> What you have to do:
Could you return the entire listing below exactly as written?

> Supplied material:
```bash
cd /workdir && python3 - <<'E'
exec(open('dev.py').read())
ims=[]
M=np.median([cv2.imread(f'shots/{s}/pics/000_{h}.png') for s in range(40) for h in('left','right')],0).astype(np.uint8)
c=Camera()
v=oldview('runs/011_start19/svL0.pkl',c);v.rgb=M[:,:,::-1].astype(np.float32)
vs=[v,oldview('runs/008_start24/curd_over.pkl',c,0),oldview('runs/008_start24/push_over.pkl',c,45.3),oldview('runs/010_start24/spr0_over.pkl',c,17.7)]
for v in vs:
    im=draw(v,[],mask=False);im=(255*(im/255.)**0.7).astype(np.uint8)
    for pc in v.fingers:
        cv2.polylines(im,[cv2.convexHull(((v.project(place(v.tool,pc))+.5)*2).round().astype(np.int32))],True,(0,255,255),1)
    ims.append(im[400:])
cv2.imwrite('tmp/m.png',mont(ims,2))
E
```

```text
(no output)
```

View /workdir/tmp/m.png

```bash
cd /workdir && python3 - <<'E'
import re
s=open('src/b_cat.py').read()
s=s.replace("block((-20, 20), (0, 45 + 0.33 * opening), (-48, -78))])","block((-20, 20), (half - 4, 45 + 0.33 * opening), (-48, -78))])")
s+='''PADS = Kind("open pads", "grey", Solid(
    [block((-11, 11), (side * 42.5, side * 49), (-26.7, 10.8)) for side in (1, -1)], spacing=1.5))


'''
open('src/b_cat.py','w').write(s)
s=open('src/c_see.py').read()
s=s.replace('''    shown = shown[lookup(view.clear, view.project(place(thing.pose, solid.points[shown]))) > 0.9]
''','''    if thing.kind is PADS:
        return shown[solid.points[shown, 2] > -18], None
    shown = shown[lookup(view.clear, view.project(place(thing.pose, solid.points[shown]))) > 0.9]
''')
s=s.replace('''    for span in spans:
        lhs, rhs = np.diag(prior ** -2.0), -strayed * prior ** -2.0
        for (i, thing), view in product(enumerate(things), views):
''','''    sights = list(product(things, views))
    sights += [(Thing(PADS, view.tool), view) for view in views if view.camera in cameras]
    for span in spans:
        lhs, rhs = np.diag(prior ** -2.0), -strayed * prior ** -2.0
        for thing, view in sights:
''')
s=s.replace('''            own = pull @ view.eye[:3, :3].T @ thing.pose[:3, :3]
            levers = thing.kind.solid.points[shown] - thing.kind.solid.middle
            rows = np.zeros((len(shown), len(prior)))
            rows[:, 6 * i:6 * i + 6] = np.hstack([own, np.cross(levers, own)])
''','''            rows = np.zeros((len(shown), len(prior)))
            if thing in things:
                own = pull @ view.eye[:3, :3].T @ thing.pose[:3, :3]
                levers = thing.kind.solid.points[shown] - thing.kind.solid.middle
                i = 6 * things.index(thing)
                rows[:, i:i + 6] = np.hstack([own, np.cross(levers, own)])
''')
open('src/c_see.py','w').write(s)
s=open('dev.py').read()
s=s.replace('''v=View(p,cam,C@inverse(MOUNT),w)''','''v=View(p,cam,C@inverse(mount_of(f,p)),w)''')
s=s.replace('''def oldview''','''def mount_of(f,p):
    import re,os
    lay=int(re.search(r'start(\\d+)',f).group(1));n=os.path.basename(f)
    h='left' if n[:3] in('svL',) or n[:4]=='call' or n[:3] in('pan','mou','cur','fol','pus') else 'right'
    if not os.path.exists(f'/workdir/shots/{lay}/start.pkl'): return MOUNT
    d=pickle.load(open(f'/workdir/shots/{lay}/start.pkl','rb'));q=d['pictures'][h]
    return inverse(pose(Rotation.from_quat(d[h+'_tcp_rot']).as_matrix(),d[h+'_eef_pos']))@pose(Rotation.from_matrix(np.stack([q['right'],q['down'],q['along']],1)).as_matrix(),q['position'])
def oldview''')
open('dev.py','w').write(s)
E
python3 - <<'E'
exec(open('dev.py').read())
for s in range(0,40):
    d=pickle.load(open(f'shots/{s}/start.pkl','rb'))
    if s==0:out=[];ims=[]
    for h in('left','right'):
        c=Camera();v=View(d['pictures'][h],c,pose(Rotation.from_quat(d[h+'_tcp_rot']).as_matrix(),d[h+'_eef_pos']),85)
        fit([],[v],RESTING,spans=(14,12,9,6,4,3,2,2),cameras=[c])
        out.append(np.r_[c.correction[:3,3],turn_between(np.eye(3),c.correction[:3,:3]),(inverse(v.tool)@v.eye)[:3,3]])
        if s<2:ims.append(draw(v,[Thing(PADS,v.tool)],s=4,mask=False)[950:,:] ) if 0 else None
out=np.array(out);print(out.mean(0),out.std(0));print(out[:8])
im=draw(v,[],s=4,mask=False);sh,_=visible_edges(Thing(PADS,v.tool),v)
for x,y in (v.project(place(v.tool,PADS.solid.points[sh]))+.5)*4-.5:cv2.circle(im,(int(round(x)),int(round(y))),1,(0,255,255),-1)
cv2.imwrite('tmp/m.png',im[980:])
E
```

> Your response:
```bash
cd /workdir && python3 - <<'E'
exec(open('dev.py').read())
ims=[]
M=np.median([cv2.imread(f'shots/{s}/pics/000_{h}.png') for s in range(40) for h in('left','right')],0).astype(np.uint8)
c=Camera()
v=oldview('runs/011_start19/svL0.pkl',c);v.rgb=M[:,:,::-1].astype(np.float32)
vs=[v,oldview('runs/008_start24/curd_over.pkl',c,0),oldview('runs/008_start24/push_over.pkl',c,45.3),oldview('runs/010_start24/spr0_over.pkl',c,17.7)]
for v in vs:
    im=draw(v,[],mask=False);im=(255*(im/255.)**0.7).astype(np.uint8)
    for pc in v.fingers:
        cv2.polylines(im,[cv2.convexHull(((v.project(place(v.tool,pc))+.5)*2).round().astype(np.int32))],True,(0,255,255),1)
    ims.append(im[400:])
cv2.imwrite('tmp/m.png',mont(ims,2))
E
```

```text
(no output)
```

View /workdir/tmp/m.png

```bash
cd /workdir && python3 - <<'E'
import re
s=open('src/b_cat.py').read()
s=s.replace("block((-20, 20), (0, 45 + 0.33 * opening), (-48, -78))])","block((-20, 20), (half - 4, 45 + 0.33 * opening), (-48, -78))])")
s+='''PADS = Kind("open pads", "grey", Solid(
    [block((-11, 11), (side * 42.5, side * 49), (-26.7, 10.8)) for side in (1, -1)], spacing=1.5))


'''
open('src/b_cat.py','w').write(s)
s=open('src/c_see.py').read()
s=s.replace('''    shown = shown[lookup(view.clear, view.project(place(thing.pose, solid.points[shown]))) > 0.9]
''','''    if thing.kind is PADS:
        return shown[solid.points[shown, 2] > -18], None
    shown = shown[lookup(view.clear, view.project(place(thing.pose, solid.points[shown]))) > 0.9]
''')
s=s.replace('''    for span in spans:
        lhs, rhs = np.diag(prior ** -2.0), -strayed * prior ** -2.0
        for (i, thing), view in product(enumerate(things), views):
''','''    sights = list(product(things, views))
    sights += [(Thing(PADS, view.tool), view) for view in views if view.camera in cameras]
    for span in spans:
        lhs, rhs = np.diag(prior ** -2.0), -strayed * prior ** -2.0
        for thing, view in sights:
''')
s=s.replace('''            own = pull @ view.eye[:3, :3].T @ thing.pose[:3, :3]
            levers = thing.kind.solid.points[shown] - thing.kind.solid.middle
            rows = np.zeros((len(shown), len(prior)))
            rows[:, 6 * i:6 * i + 6] = np.hstack([own, np.cross(levers, own)])
''','''            rows = np.zeros((len(shown), len(prior)))
            if thing in things:
                own = pull @ view.eye[:3, :3].T @ thing.pose[:3, :3]
                levers = thing.kind.solid.points[shown] - thing.kind.solid.middle
                i = 6 * things.index(thing)
                rows[:, i:i + 6] = np.hstack([own, np.cross(levers, own)])
''')
open('src/c_see.py','w').write(s)
s=open('dev.py').read()
s=s.replace('''v=View(p,cam,C@inverse(MOUNT),w)''','''v=View(p,cam,C@inverse(mount_of(f,p)),w)''')
s=s.replace('''def oldview''','''def mount_of(f,p):
    import re,os
    lay=int(re.search(r'start(\\d+)',f).group(1));n=os.path.basename(f)
    h='left' if n[:3] in('svL',) or n[:4]=='call' or n[:3] in('pan','mou','cur','fol','pus') else 'right'
    if not os.path.exists(f'/workdir/shots/{lay}/start.pkl'): return MOUNT
    d=pickle.load(open(f'/workdir/shots/{lay}/start.pkl','rb'));q=d['pictures'][h]
    return inverse(pose(Rotation.from_quat(d[h+'_tcp_rot']).as_matrix(),d[h+'_eef_pos']))@pose(Rotation.from_matrix(np.stack([q['right'],q['down'],q['along']],1)).as_matrix(),q['position'])
def oldview''')
open('dev.py','w').write(s)
E
python3 - <<'E'
exec(open('dev.py').read())
for s in range(0,40):
    d=pickle.load(open(f'shots/{s}/start.pkl','rb'))
    if s==0:out=[];ims=[]
    for h in('left','right'):
        c=Camera();v=View(d['pictures'][h],c,pose(Rotation.from_quat(d[h+'_tcp_rot']).as_matrix(),d[h+'_eef_pos']),85)
        fit([],[v],RESTING,spans=(14,12,9,6,4,3,2,2),cameras=[c])
        out.append(np.r_[c.correction[:3,3],turn_between(np.eye(3),c.correction[:3,:3]),(inverse(v.tool)@v.eye)[:3,3]])
        if s<2:ims.append(draw(v,[Thing(PADS,v.tool)],s=4,mask=False)[950:,:] ) if 0 else None
out=np.array(out);print(out.mean(0),out.std(0));print(out[:8])
im=draw(v,[],s=4,mask=False);sh,_=visible_edges(Thing(PADS,v.tool),v)
for x,y in (v.project(place(v.tool,PADS.solid.points[sh]))+.5)*4-.5:cv2.circle(im,(int(round(x)),int(round(y))),1,(0,255,255),-1)
cv2.imwrite('tmp/m.png',im[980:])
E
```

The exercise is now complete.